Kildine Chevalier
- Country (sports): France
- Born: 30 June 1980 (age 45) Lyon, France
- Turned pro: 1995
- Retired: 2009
- Plays: Right (two-handed backhand)
- Prize money: $105,209

Singles
- Career record: 246–223
- Career titles: 8 ITF
- Highest ranking: No. 218 (2 February 2004)

Grand Slam singles results
- Australian Open: Q1 (2004)
- French Open: Q1 (1996, 1997, 1998, 2004, 2005)

Doubles
- Career record: 232–135
- Career titles: 22 ITF
- Highest ranking: No. 172 (5 July 2004)

Grand Slam doubles results
- French Open: 1R (2004, 2005)

= Kildine Chevalier =

French tennis player

Kildine Chevalier (born 30 June 1980) is a French former professional tennis player.

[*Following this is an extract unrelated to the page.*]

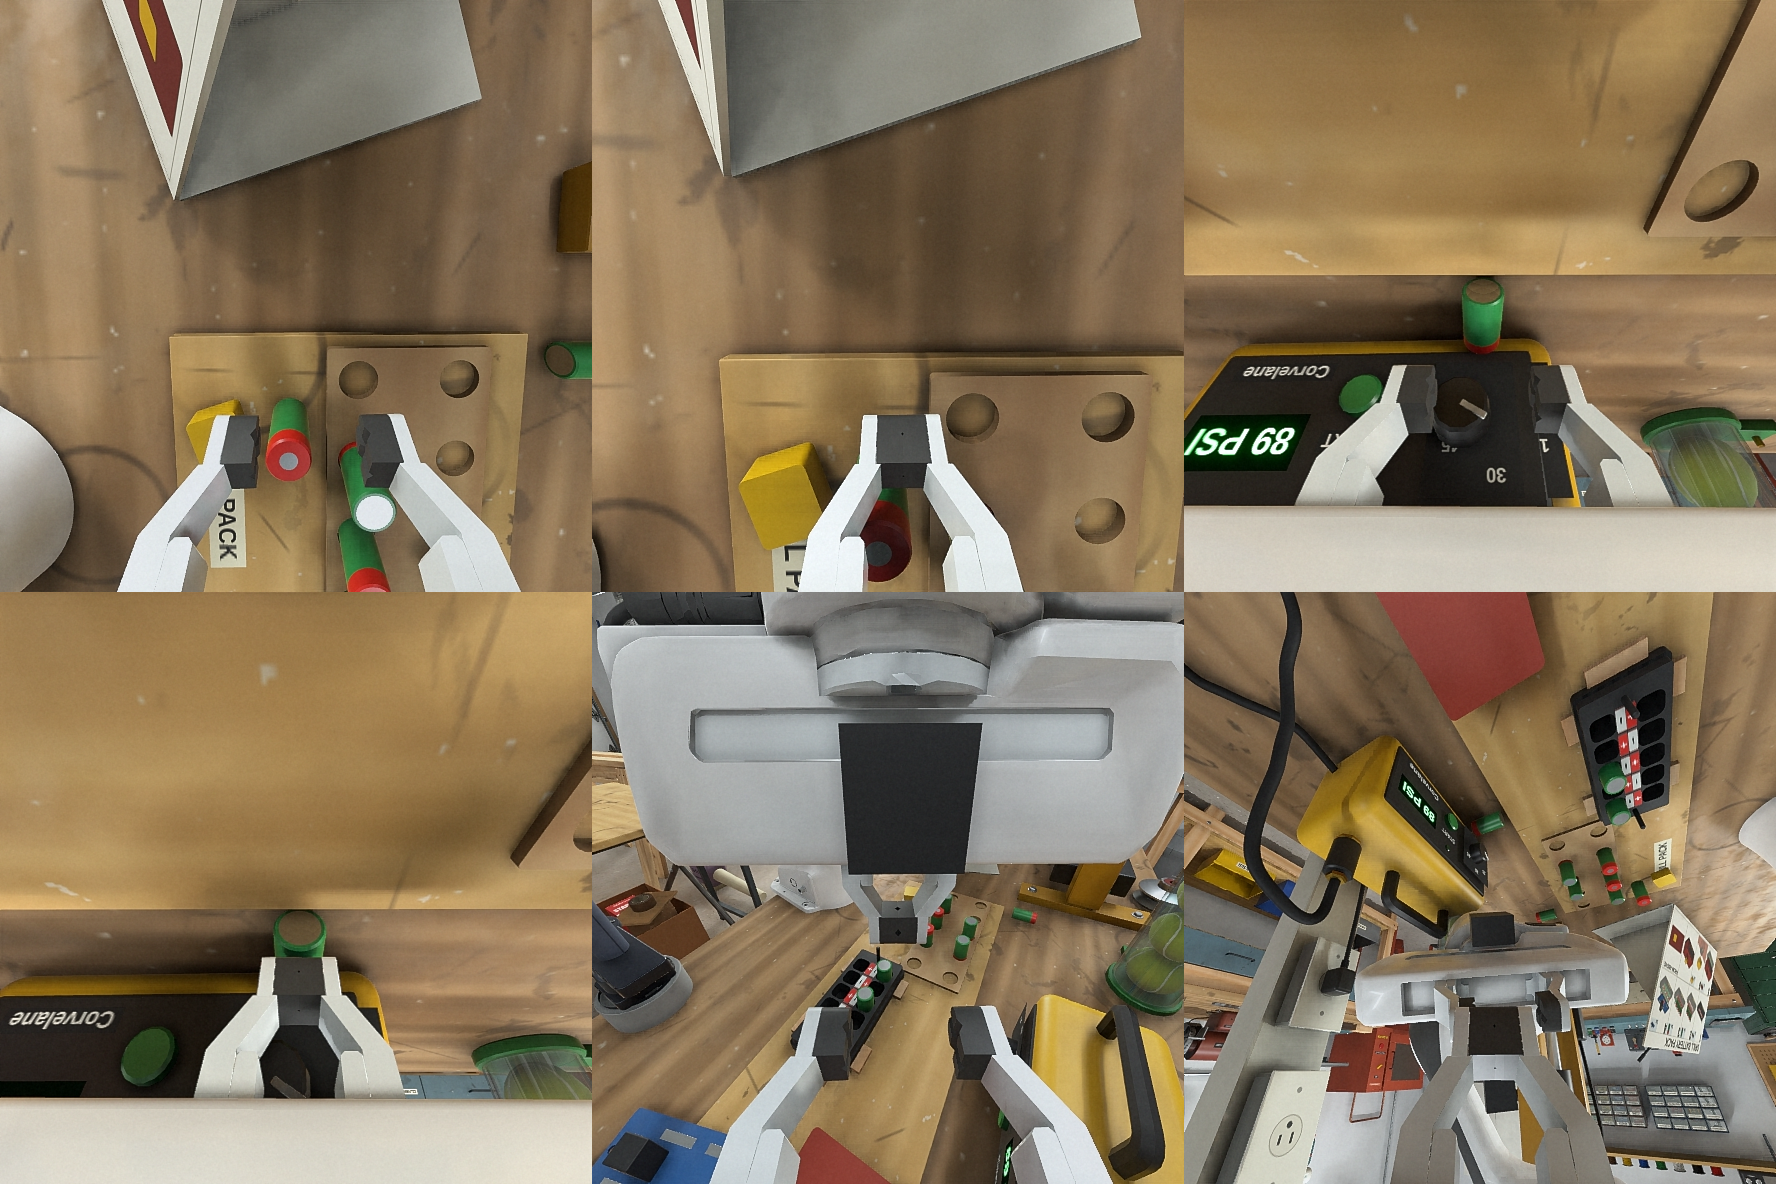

Chevalier has a career-high singles ranking by the WTA of 218, achieved on 2 February 2004. She also has a career-high WTA doubles ranking of 172, achieved on 5 July 2004. Chevalier won eight singles and 22 doubles titles on the ITF Circuit.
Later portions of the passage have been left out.